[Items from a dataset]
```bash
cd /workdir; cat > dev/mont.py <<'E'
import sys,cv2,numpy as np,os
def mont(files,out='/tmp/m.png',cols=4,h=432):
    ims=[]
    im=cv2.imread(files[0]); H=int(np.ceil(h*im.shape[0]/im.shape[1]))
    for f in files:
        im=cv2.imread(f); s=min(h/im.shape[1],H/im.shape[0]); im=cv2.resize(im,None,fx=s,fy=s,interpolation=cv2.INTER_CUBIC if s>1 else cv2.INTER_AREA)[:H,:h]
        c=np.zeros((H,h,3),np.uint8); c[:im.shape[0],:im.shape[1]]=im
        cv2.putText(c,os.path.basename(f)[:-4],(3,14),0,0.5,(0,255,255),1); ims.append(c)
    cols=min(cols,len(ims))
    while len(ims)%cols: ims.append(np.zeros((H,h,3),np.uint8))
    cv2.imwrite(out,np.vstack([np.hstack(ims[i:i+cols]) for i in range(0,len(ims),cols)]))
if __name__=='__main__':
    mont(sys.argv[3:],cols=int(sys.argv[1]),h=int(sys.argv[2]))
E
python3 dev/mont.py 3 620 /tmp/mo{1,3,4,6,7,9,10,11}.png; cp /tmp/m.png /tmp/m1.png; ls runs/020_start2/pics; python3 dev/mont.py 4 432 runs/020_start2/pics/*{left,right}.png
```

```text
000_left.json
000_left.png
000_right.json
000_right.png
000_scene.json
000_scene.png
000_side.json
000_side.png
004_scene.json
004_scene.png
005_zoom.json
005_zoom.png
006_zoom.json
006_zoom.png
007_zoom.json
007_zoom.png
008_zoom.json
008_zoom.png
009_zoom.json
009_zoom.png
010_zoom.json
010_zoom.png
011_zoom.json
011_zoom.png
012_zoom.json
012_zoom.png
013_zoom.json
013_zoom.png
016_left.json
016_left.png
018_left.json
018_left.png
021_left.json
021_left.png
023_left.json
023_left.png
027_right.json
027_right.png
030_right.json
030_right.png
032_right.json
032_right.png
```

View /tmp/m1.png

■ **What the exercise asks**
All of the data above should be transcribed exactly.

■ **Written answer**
```bash
cd /workdir; cat > dev/mont.py <<'E'
import sys,cv2,numpy as np,os
def mont(files,out='/tmp/m.png',cols=4,h=432):
    ims=[]
    im=cv2.imread(files[0]); H=int(np.ceil(h*im.shape[0]/im.shape[1]))
    for f in files:
        im=cv2.imread(f); s=min(h/im.shape[1],H/im.shape[0]); im=cv2.resize(im,None,fx=s,fy=s,interpolation=cv2.INTER_CUBIC if s>1 else cv2.INTER_AREA)[:H,:h]
        c=np.zeros((H,h,3),np.uint8); c[:im.shape[0],:im.shape[1]]=im
        cv2.putText(c,os.path.basename(f)[:-4],(3,14),0,0.5,(0,255,255),1); ims.append(c)
    cols=min(cols,len(ims))
    while len(ims)%cols: ims.append(np.zeros((H,h,3),np.uint8))
    cv2.imwrite(out,np.vstack([np.hstack(ims[i:i+cols]) for i in range(0,len(ims),cols)]))
if __name__=='__main__':
    mont(sys.argv[3:],cols=int(sys.argv[1]),h=int(sys.argv[2]))
E
python3 dev/mont.py 3 620 /tmp/mo{1,3,4,6,7,9,10,11}.png; cp /tmp/m.png /tmp/m1.png; ls runs/020_start2/pics; python3 dev/mont.py 4 432 runs/020_start2/pics/*{left,right}.png
```

```text
000_left.json
000_left.png
000_right.json
000_right.png
000_scene.json
000_scene.png
000_side.json
000_side.png
004_scene.json
004_scene.png
005_zoom.json
005_zoom.png
006_zoom.json
006_zoom.png
007_zoom.json
007_zoom.png
008_zoom.json
008_zoom.png
009_zoom.json
009_zoom.png
010_zoom.json
010_zoom.png
011_zoom.json
011_zoom.png
012_zoom.json
012_zoom.png
013_zoom.json
013_zoom.png
016_left.json
016_left.png
018_left.json
018_left.png
021_left.json
021_left.png
023_left.json
023_left.png
027_right.json
027_right.png
030_right.json
030_right.png
032_right.json
032_right.png
```

View /tmp/m1.png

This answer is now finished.